A collection of stories revolves around the idea that people are fueled by their secret personal worlds--their interior designs--such as the woman who builds a wire model of herself and hides it in her closet. 10,000 first printing.
Philip Graham is the author of two story collections, The Art of the Knock and Interior Design; a novel, How to Read an Unwritten Language; and he is the co-author (with his wife, anthropologist Alma Gottlieb) of two memoirs of Africa, Parallel Worlds (winner of the Victor Turner Prize), and the forthcoming Braided Worlds. His most recent book is The Moon, Come to Earth, an expanded version of his series of McSweeney's dispatches from Lisbon.

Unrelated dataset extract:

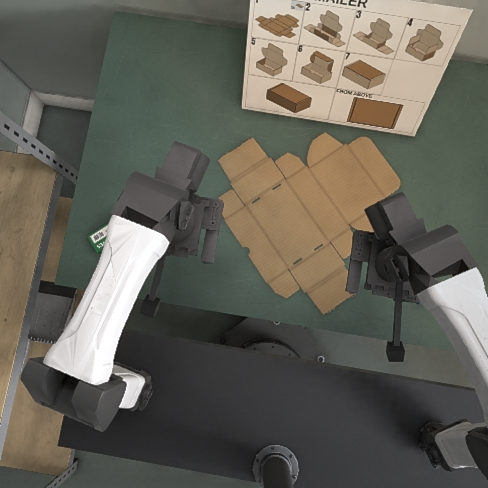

Graham's fiction has appeared in The New Yorker, North American Review, Fiction, Los Angeles Review and elsewhere, and his non-fiction has appeared in the New York Times, Chicago Tribune, Poets & Writers Magazine, and the Washington Post. The recipient of a National Endowment for the Arts fellowship, a National Endowment for the Humanities grant, two Illinois Arts Council awards, and the William Peden Prize in Fiction, Graham teaches at the University of Illinois, Urbana-Champaign, and the Vermont College of Fine Arts. He is a founding editor and the current fiction editor of the literary/arts journal Ninth Letter.